70. Peperoncino Sabino

La storia

Il Peperoncino Sabino nasce a Rieti dall’incontro tra la tradizione agricola del territorio e un progetto di ricerca volto a creare una varietà adatta alle caratteristiche climatiche della Sabina. L’idea è stata promossa dai fondatori della Fiera Mondiale Campionaria del Peperoncino, manifestazione che negli anni ha contribuito a fare di Rieti un punto di riferimento per la valorizzazione di questa coltura. Per sviluppare una varietà legata al territorio reatino è stato coinvolto il Centro Appenninico del Terminillo “Carlo Jucci”, che ha lavorato all’incrocio tra il Diavolicchio calabrese, piccante e dalla tipica forma a cornetto, e il Brazil, meno piccante e dalla forma tondeggiante.

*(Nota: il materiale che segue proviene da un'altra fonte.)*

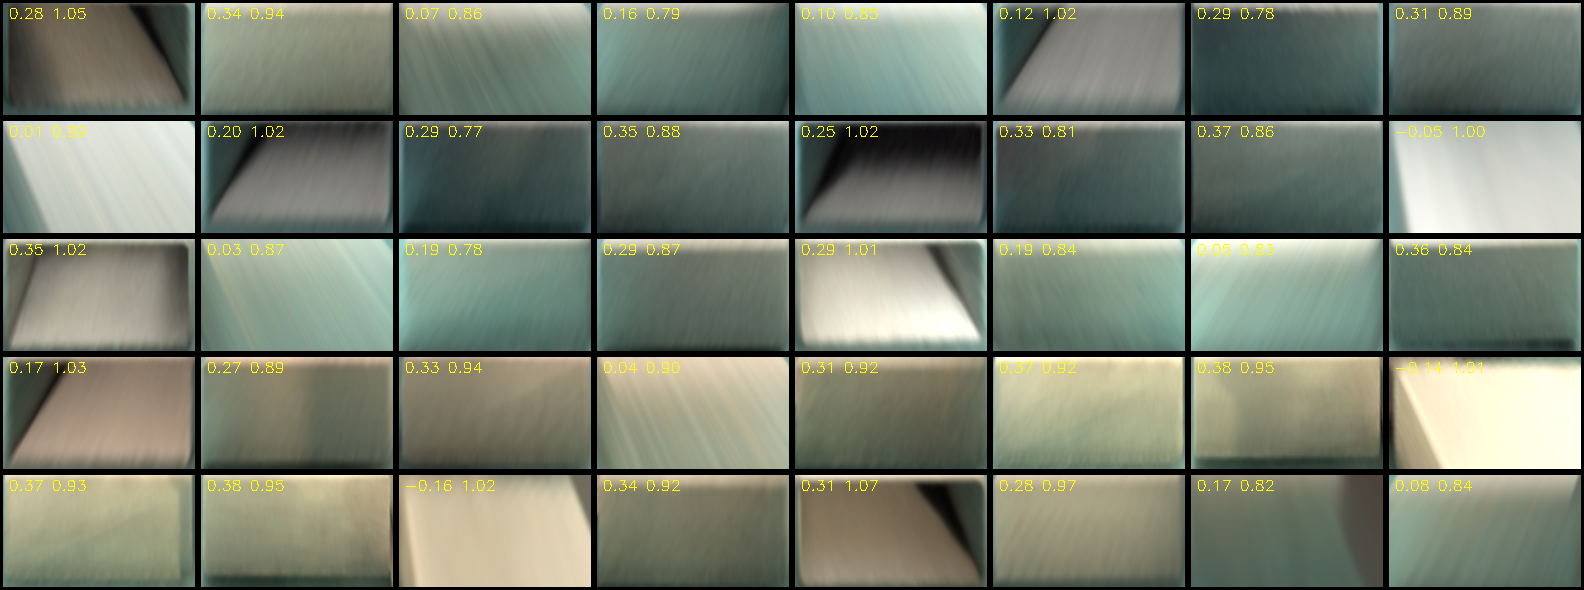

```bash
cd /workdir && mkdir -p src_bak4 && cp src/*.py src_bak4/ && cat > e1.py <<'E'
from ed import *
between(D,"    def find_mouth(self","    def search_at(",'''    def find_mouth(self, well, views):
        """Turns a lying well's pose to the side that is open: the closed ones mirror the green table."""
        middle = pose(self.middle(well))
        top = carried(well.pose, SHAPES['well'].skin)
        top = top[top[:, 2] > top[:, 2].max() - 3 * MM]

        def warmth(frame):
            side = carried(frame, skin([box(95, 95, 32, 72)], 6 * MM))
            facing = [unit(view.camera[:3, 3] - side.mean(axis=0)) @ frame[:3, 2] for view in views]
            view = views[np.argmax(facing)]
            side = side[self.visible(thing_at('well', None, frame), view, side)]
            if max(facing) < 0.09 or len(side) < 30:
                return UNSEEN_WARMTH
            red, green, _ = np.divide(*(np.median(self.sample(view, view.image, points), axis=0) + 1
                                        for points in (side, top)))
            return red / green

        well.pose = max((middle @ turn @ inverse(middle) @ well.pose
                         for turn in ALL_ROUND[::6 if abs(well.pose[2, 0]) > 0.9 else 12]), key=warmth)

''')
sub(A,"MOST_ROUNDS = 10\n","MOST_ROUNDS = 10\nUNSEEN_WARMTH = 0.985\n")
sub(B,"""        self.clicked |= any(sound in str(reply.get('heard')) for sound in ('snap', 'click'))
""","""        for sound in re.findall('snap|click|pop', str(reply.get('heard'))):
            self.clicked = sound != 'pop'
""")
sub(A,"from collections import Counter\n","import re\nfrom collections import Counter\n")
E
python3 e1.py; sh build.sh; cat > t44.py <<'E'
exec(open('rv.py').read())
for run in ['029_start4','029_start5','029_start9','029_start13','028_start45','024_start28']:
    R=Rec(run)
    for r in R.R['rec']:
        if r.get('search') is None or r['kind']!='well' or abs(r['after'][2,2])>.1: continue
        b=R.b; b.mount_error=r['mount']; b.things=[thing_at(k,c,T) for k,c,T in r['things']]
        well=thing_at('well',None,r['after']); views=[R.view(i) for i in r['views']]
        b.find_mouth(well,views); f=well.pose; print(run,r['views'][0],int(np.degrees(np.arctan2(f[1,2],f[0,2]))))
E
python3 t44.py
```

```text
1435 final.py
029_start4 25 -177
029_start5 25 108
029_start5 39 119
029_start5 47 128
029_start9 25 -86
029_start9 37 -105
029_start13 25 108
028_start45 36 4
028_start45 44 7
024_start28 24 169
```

Dopo cinque anni di selezione e sperimentazione è nato il Peperoncino Sabino, una varietà che unisce qualità, resistenza e adattabilità alle condizioni climatiche locali.

Il prodotto

Appartenente alla specie Capsicum annuum, il Peperoncino Sabino presenta a maturazione un intenso colore rosso e una caratteristica forma tondeggiante. La buccia sottile racchiude una polpa spessa e profumata, con una piccantezza media ed equilibrata. La pianta si distingue per la buona produttività e per la capacità di adattarsi al clima e ai terreni del territorio reatino, mostrando resistenza alle malattie e ai primi freddi. Profumato e moderatamente piccante, è particolarmente versatile in cucina e può essere utilizzato fresco o per insaporire numerose preparazioni, oltre che per la produzione di oli aromatizzati, birre e cioccolato al peperoncino.